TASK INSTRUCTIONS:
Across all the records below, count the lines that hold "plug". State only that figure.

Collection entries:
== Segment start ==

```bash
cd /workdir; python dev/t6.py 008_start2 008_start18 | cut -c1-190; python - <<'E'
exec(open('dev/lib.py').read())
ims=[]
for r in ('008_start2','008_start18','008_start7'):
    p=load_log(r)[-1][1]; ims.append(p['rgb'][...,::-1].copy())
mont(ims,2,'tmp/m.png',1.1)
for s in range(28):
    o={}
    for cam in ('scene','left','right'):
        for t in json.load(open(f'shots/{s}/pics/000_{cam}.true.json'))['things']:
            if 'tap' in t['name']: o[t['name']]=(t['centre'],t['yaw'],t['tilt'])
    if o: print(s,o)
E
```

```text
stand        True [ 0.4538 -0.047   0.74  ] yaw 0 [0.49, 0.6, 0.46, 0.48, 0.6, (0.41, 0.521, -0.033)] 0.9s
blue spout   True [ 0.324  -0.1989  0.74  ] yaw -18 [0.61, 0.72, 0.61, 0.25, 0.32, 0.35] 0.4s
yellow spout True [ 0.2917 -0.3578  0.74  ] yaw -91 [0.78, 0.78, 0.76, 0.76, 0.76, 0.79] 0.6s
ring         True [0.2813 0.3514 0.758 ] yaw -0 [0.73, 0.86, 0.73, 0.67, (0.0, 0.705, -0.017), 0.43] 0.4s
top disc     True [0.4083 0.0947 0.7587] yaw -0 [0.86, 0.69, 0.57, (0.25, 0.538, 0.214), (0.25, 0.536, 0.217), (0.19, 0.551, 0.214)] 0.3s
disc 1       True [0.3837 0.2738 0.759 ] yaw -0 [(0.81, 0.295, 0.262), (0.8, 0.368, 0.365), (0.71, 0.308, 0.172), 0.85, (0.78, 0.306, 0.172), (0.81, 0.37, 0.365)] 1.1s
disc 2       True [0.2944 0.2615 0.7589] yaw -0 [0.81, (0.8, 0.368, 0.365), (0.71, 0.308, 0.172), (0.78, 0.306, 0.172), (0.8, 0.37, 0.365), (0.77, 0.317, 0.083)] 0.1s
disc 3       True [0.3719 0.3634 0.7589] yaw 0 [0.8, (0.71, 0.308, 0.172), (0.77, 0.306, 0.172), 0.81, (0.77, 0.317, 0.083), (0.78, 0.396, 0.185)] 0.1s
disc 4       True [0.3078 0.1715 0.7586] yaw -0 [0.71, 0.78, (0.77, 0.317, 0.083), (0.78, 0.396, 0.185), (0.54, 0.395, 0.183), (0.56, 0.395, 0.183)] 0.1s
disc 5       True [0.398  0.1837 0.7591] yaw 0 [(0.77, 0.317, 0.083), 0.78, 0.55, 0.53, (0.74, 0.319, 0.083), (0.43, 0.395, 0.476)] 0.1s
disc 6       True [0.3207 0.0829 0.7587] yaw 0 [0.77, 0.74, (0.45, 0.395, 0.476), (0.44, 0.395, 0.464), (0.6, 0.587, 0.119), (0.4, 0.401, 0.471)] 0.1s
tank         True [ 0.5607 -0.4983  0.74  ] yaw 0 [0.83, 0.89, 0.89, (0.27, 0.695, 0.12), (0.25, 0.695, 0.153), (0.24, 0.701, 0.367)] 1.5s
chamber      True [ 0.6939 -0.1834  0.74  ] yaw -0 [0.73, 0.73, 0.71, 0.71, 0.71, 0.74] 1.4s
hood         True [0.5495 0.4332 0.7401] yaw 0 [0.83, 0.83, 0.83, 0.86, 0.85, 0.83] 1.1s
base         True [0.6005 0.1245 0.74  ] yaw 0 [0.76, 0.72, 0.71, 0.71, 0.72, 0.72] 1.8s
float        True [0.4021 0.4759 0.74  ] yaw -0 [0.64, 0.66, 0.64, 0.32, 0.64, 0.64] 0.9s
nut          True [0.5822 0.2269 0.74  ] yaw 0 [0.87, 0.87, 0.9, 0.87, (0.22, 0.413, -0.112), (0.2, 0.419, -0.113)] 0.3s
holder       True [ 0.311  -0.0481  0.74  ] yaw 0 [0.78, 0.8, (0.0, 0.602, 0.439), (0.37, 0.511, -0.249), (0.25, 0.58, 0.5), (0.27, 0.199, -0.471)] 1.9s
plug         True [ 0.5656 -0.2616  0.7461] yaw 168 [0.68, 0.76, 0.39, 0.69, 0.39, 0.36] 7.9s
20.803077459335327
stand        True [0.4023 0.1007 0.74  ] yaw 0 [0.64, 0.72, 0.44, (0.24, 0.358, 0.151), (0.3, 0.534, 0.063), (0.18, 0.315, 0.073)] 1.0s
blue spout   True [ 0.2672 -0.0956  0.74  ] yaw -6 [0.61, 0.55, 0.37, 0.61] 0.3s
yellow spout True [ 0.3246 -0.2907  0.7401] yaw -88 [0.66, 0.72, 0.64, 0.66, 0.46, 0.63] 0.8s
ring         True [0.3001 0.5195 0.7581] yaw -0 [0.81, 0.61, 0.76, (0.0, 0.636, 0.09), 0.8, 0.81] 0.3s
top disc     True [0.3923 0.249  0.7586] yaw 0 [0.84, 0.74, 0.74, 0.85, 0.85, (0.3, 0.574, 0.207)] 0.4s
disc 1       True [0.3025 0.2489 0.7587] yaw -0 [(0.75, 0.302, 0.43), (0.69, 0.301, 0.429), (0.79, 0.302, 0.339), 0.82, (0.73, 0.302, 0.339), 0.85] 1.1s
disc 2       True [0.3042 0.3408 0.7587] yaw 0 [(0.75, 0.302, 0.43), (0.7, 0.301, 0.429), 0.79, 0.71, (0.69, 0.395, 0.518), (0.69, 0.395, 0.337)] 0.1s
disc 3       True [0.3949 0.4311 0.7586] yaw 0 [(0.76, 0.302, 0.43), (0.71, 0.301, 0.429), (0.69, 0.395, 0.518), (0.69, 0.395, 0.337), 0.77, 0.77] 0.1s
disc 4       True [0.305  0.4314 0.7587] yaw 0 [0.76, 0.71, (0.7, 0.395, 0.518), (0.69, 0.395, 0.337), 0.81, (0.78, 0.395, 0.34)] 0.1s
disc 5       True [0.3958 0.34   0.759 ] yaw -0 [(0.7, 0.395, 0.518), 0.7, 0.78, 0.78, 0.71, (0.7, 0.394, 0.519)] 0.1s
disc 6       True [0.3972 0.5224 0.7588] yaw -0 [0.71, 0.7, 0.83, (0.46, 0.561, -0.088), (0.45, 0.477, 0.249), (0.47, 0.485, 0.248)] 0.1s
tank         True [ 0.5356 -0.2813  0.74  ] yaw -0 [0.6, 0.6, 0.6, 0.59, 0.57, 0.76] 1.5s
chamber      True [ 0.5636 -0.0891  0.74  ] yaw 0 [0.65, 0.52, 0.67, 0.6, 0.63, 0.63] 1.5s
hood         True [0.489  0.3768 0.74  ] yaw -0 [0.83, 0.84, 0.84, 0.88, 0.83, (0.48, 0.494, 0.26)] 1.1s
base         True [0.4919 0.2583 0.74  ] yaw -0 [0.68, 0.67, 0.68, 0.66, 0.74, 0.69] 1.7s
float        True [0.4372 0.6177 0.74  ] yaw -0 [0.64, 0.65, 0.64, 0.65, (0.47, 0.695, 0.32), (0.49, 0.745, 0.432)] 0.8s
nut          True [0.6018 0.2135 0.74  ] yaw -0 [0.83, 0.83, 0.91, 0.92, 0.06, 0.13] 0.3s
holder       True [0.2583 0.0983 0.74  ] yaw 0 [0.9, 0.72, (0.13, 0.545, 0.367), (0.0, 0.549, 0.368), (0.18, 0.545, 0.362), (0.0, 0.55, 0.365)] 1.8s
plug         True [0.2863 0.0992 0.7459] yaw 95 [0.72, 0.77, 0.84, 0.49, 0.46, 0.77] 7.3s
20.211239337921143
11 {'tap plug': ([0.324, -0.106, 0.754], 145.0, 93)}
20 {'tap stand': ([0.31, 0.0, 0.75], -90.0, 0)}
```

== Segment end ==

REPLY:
3